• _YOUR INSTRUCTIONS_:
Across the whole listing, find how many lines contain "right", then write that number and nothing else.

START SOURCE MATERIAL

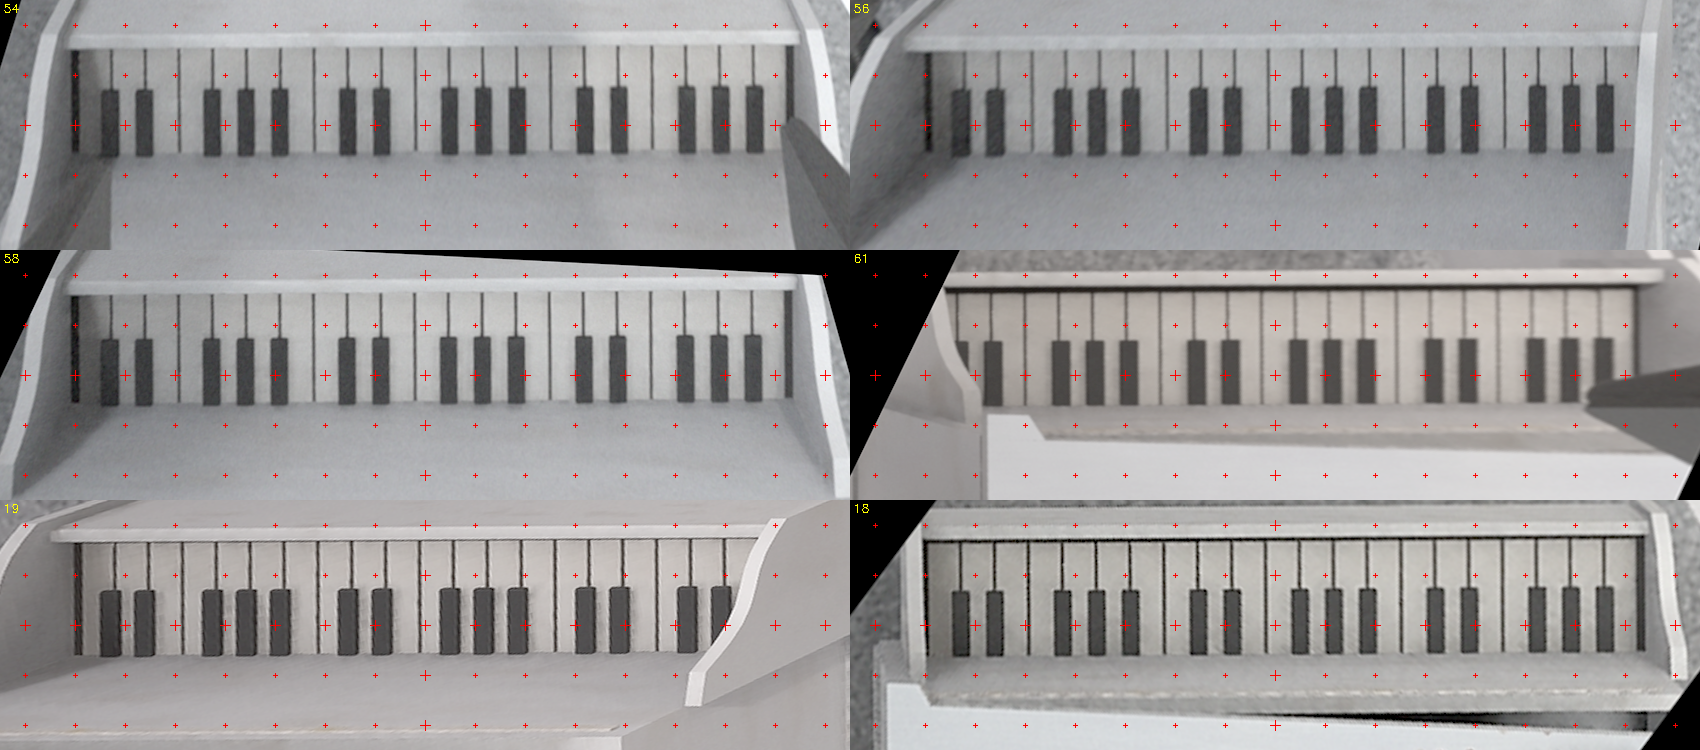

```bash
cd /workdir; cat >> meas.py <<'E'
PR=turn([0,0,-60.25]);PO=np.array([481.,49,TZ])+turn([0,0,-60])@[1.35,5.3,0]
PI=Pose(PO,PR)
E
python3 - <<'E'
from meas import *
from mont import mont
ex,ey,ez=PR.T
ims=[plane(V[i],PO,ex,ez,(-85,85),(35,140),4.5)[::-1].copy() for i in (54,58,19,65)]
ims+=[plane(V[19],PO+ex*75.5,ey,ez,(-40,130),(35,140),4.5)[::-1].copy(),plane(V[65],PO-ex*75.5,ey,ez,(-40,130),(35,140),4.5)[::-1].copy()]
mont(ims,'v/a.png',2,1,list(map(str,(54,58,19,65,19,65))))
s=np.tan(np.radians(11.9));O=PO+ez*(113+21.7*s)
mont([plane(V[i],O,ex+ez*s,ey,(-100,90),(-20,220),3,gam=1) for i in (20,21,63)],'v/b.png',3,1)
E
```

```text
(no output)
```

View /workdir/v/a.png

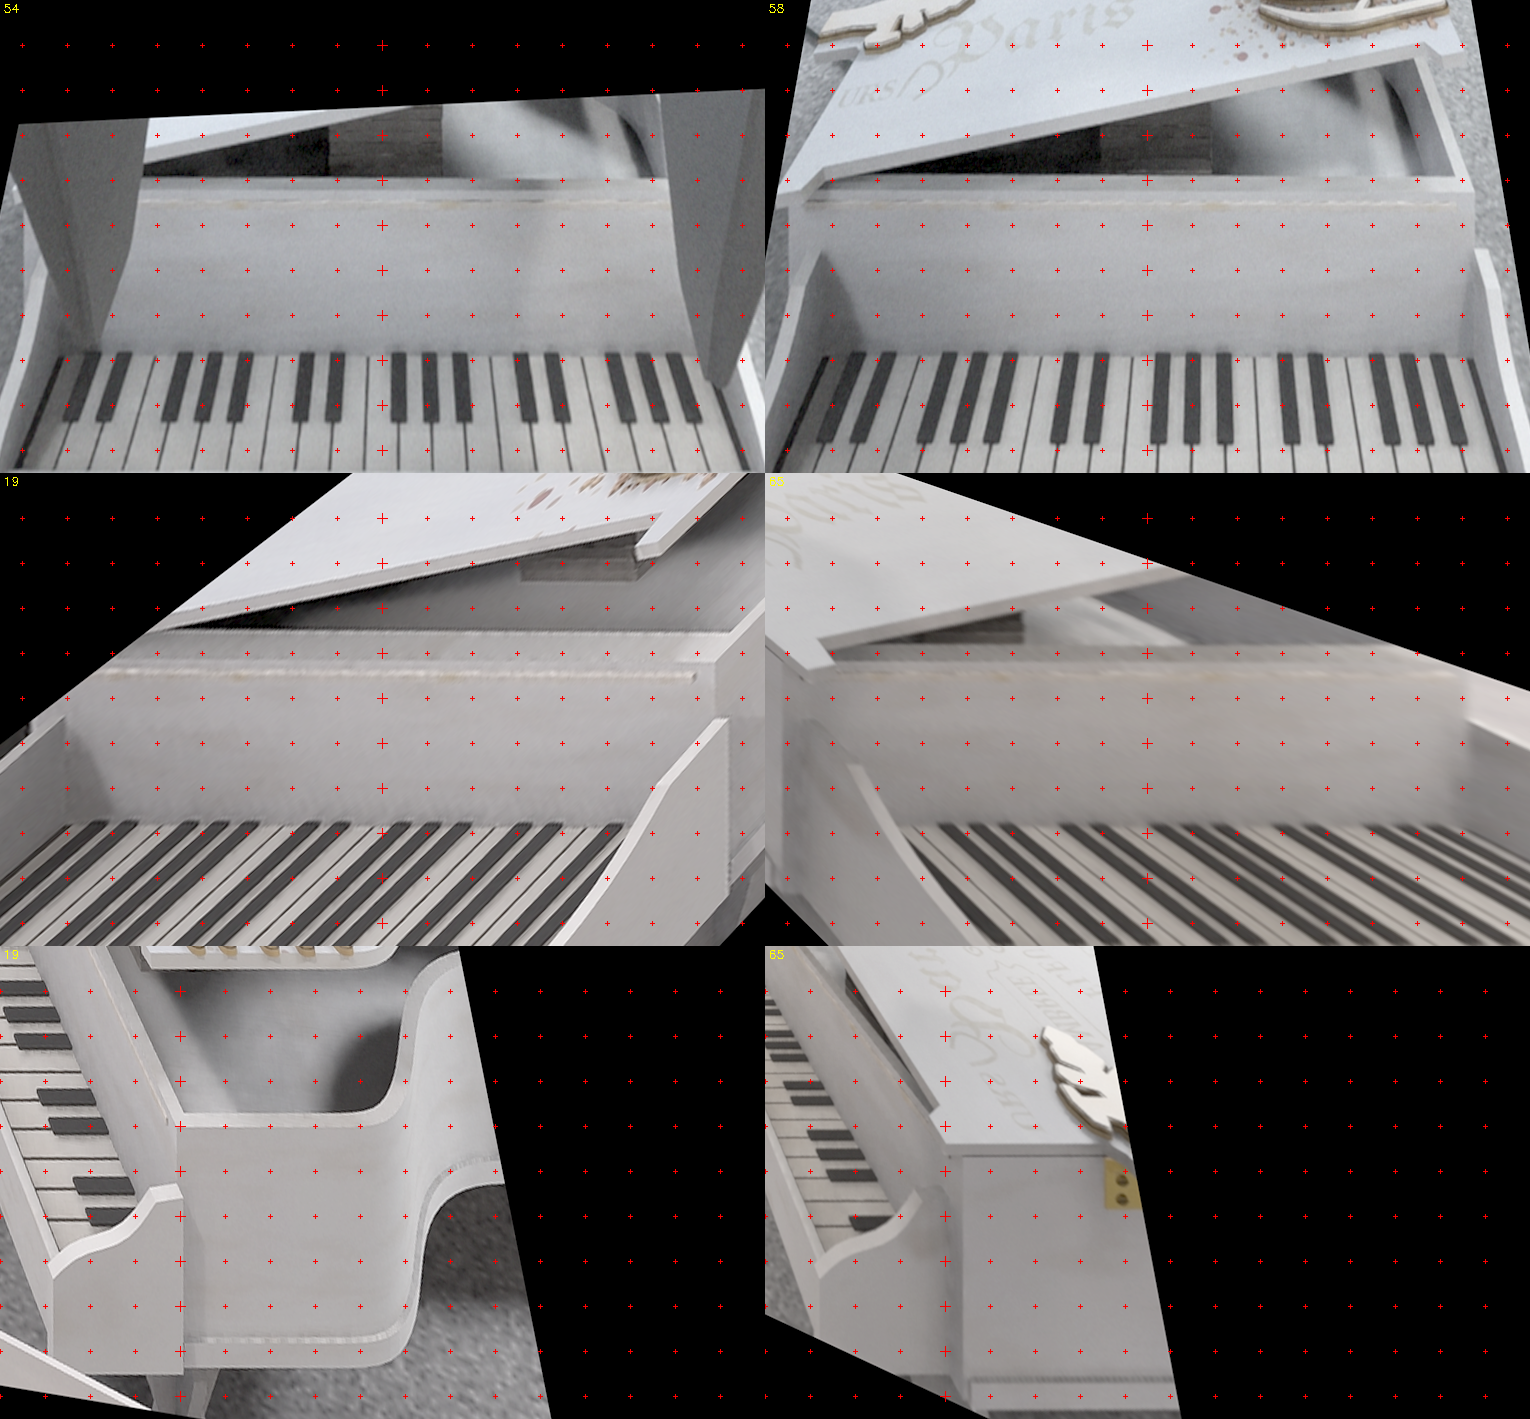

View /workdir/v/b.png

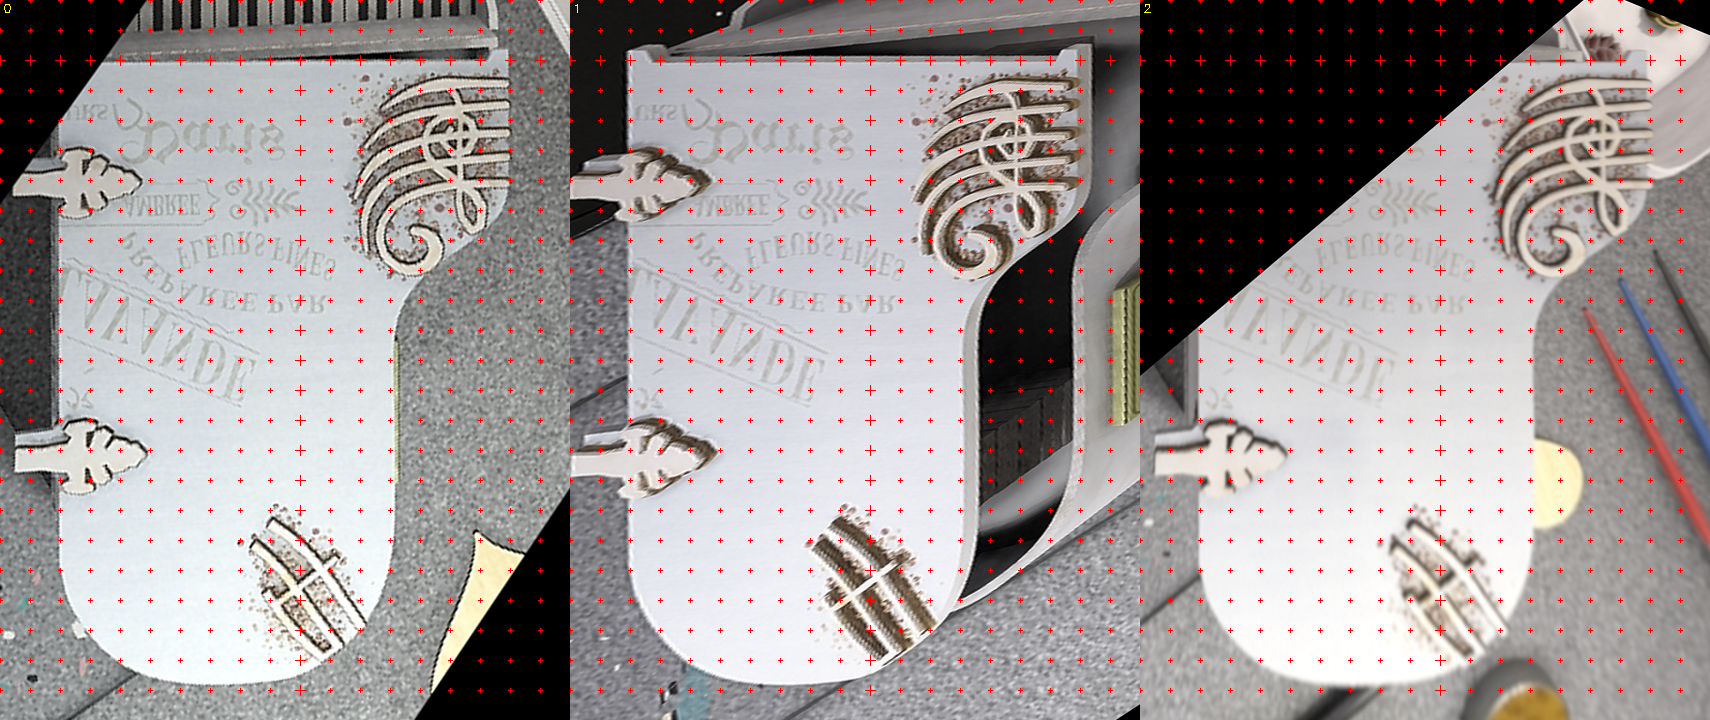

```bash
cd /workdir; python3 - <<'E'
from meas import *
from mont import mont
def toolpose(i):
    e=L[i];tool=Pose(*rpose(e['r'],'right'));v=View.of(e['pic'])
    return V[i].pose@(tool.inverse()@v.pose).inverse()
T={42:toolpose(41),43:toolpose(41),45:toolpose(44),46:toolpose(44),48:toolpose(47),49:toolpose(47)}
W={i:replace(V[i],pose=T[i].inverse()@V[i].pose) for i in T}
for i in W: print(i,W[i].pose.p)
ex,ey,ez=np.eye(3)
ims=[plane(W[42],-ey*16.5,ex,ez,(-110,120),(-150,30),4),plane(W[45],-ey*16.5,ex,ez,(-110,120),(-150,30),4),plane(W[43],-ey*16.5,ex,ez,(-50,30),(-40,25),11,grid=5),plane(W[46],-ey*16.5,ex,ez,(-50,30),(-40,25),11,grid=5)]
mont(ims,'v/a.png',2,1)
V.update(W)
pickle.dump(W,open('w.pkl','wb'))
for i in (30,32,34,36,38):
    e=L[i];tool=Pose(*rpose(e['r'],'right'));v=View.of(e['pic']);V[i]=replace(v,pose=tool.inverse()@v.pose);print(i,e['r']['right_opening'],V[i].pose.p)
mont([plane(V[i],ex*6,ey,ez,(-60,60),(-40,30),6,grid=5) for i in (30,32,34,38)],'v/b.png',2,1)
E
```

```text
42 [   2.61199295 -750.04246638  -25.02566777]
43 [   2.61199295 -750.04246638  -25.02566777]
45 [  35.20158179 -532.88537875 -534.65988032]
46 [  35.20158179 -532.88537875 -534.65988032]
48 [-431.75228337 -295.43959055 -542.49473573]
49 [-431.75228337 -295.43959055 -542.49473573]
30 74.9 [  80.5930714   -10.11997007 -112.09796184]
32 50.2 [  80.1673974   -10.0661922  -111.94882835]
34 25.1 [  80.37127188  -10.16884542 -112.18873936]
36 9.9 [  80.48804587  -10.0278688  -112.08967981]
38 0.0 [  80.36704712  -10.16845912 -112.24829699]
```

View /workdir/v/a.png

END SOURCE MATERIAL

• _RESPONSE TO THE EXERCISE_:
2